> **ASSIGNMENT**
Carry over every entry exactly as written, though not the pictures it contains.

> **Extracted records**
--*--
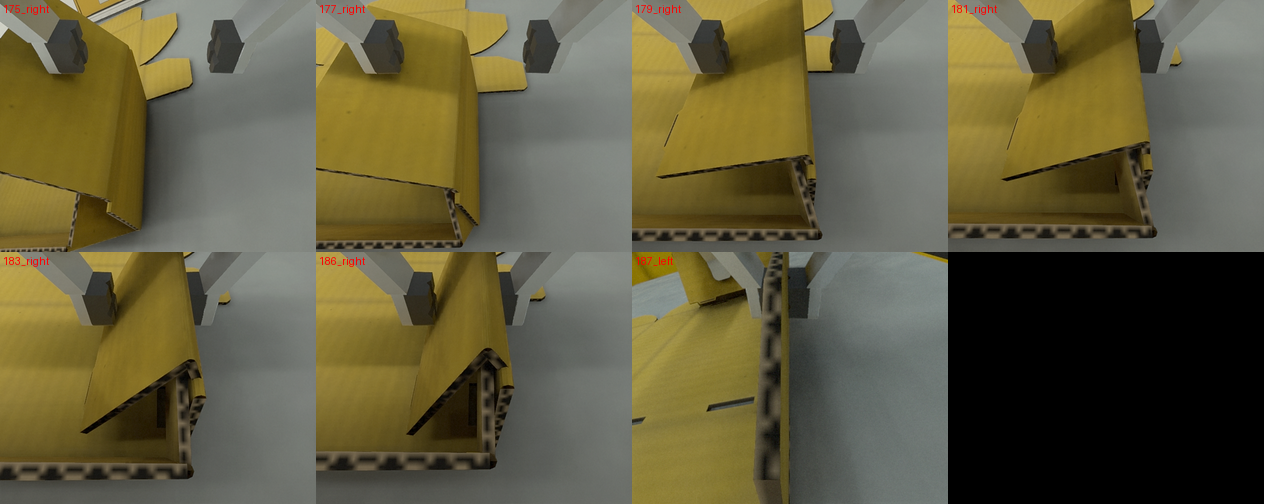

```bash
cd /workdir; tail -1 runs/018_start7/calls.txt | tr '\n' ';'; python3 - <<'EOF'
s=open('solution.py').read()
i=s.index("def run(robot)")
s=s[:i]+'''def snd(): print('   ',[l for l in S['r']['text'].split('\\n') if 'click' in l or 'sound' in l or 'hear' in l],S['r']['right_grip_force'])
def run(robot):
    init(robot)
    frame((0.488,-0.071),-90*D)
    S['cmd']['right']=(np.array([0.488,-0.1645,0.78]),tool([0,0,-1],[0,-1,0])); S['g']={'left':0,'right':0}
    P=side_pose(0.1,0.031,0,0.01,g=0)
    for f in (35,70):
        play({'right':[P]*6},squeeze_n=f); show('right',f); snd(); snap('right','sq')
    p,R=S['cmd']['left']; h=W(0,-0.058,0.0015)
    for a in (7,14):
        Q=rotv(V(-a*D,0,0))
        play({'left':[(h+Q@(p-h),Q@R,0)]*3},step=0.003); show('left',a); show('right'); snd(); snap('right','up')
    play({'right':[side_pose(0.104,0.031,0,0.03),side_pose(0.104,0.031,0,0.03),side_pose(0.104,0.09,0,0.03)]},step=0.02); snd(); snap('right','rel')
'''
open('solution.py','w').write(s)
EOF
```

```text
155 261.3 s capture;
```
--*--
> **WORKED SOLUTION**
```bash
cd /workdir; tail -1 runs/018_start7/calls.txt | tr '\n' ';'; python3 - <<'EOF'
s=open('solution.py').read()
i=s.index("def run(robot)")
s=s[:i]+'''def snd(): print('   ',[l for l in S['r']['text'].split('\\n') if 'click' in l or 'sound' in l or 'hear' in l],S['r']['right_grip_force'])
def run(robot):
    init(robot)
    frame((0.488,-0.071),-90*D)
    S['cmd']['right']=(np.array([0.488,-0.1645,0.78]),tool([0,0,-1],[0,-1,0])); S['g']={'left':0,'right':0}
    P=side_pose(0.1,0.031,0,0.01,g=0)
    for f in (35,70):
        play({'right':[P]*6},squeeze_n=f); show('right',f); snd(); snap('right','sq')
    p,R=S['cmd']['left']; h=W(0,-0.058,0.0015)
    for a in (7,14):
        Q=rotv(V(-a*D,0,0))
        play({'left':[(h+Q@(p-h),Q@R,0)]*3},step=0.003); show('left',a); show('right'); snd(); snap('right','up')
    play({'right':[side_pose(0.104,0.031,0,0.03),side_pose(0.104,0.031,0,0.03),side_pose(0.104,0.09,0,0.03)]},step=0.02); snd(); snap('right','rel')
'''
open('solution.py','w').write(s)
EOF
```

```text
155 261.3 s capture;
```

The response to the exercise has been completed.